Friday, March 19, 2004

Can we still be friends?

I chatted with Schoolboy last night. He's a former love. I pissed him off by accident when I told him indirectly that I went home in December. He was "upset" because I didn't contact him. The last thing he said before our conversation ended was "as if our past means nothing to you." I was shocked. This from the guy who yelled for me to stop crying in front of his Frat brothers after he tells me that we're better off apart. This from the guy who asked for my permission to date someone else. This from the guy who squished my already-tattered heart down to its last drop. The gall of this guy is unbelievable!

Friendship, here, is not the issue. I have no problem with being his friend. What bugs me is the fact that he presumes that I will fall victim to his so-called charm. In the past, this was endearing; now, I think it's pathetic. There is no residue left behind, nothing to sweep under the rug. My time is precious and is not wasted on silly games with ex-boyfriends (or ex-suitors, for that matter).

I have not discounted our past. It will forever define who I am and who I will be. However, PAST is the operative word- PAST as in done, gone, HISTORY. Obviously, Schoolboy, you are the one who disregarded our past. You "forgot" how we ended. You "forgot" our agreement to let go. I, on the other hand, stayed true to our promise. I meant it when I said good-bye. So, screw you for accusing me of this fault! Screw you for trying to sway me by your words! Screw you for this drama, for trying to make me feel guilty that you are no longer special to me.

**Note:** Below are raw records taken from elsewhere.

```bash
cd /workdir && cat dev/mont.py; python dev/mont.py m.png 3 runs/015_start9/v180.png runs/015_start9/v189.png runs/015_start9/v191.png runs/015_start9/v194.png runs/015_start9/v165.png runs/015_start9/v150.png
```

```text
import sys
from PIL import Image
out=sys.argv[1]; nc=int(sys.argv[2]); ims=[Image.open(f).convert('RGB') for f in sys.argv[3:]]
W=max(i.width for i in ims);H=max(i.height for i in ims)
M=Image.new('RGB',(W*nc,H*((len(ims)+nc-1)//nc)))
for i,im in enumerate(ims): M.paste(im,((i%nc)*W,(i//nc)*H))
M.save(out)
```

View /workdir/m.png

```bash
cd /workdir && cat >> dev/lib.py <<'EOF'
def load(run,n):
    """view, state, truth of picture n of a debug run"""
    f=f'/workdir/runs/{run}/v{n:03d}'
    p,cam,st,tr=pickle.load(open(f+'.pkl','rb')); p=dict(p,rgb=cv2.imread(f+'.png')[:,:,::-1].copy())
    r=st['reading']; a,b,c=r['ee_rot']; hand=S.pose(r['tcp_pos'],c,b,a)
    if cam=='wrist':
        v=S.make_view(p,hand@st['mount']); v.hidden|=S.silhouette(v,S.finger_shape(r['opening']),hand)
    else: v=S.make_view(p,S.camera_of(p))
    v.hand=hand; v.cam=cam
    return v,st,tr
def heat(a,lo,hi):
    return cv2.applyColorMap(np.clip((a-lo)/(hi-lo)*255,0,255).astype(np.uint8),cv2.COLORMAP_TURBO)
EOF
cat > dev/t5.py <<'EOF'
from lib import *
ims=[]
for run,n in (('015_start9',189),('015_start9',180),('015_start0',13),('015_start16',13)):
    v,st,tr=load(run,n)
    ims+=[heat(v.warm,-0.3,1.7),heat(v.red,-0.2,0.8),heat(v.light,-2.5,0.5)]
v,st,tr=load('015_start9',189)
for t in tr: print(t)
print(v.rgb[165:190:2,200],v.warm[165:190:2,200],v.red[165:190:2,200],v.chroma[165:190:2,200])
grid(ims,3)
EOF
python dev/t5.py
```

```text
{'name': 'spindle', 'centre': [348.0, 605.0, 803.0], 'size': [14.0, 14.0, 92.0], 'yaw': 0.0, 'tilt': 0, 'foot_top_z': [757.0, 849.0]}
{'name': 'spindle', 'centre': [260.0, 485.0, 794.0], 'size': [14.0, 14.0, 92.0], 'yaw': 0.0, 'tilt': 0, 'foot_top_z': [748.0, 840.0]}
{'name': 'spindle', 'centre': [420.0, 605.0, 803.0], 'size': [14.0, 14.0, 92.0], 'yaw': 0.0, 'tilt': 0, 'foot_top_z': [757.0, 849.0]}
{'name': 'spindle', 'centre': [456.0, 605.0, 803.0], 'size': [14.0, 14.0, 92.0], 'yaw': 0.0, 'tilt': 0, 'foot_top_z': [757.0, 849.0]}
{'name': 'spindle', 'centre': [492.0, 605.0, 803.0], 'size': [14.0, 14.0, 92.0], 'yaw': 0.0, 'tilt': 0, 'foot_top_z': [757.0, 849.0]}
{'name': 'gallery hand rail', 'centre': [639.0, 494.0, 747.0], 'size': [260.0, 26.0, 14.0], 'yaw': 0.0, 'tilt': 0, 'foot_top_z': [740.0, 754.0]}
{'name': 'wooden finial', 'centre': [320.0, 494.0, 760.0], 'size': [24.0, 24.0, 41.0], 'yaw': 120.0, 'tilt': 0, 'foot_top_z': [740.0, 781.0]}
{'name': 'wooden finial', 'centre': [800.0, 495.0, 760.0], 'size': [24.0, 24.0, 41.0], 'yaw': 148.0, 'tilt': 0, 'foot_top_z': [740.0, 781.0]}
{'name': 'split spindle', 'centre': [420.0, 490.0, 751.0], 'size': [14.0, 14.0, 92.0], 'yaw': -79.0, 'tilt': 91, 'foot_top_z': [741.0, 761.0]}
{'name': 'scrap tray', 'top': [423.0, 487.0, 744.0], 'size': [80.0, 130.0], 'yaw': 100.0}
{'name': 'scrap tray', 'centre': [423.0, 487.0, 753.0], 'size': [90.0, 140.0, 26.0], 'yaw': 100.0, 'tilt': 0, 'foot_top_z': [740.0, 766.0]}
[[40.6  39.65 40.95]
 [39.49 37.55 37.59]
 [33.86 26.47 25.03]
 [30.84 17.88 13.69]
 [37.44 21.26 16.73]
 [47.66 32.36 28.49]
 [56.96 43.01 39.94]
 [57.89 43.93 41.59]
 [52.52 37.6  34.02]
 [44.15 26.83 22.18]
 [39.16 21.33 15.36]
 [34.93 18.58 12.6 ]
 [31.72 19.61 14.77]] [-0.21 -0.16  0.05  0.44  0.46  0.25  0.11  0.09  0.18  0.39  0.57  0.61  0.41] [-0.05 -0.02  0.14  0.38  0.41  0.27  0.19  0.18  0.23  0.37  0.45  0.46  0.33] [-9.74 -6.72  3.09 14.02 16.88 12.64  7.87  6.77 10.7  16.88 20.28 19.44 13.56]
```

(This applies to Fb, too. How dare you accuse me of being a terrible "friend," for not calling or sending you an e-mail when I was there! How dare you act as if the world is going to end if we never see each other again! How dare you presume that I should make time for you!)

My true friends did not try to emotionally batter me when I wasn't able to meet with them. Since our friendship is not dependent on physical proximity, they suggested that we meet the next time I go back. These are the people I will definitely keep in my life!

And to you:

Can we still be friends? (Mandy Moore version)
We can't play this game anymore but
Can we still be friends?
Things just can't go on like before but
Can we still be friends?

We had something to learn
Now it's time for the wheel to turn
Grains of sand, one by one
Before you know it, all gone

Let's admit we made a mistake but
Can we still be friends?
Heartbreak's never easy to take but
Can we still be friends?

It's a strange, sad affair
Sometimes seems like we just don't care
Don't waste time feeling hurt
We've been through hell together

Can we still be friends?
Can we still get together sometimes?
Can we still be friends?
You know that life will still go on

We awoke from our dream
Things are not always what they seem
Memories linger on
It's like a sweet, sad, old song

I will never be the victim to your inconsistent, deceiving ways. And when we do see each other, watch me pass you by, while you wonder what you could have had if you did it right the first time.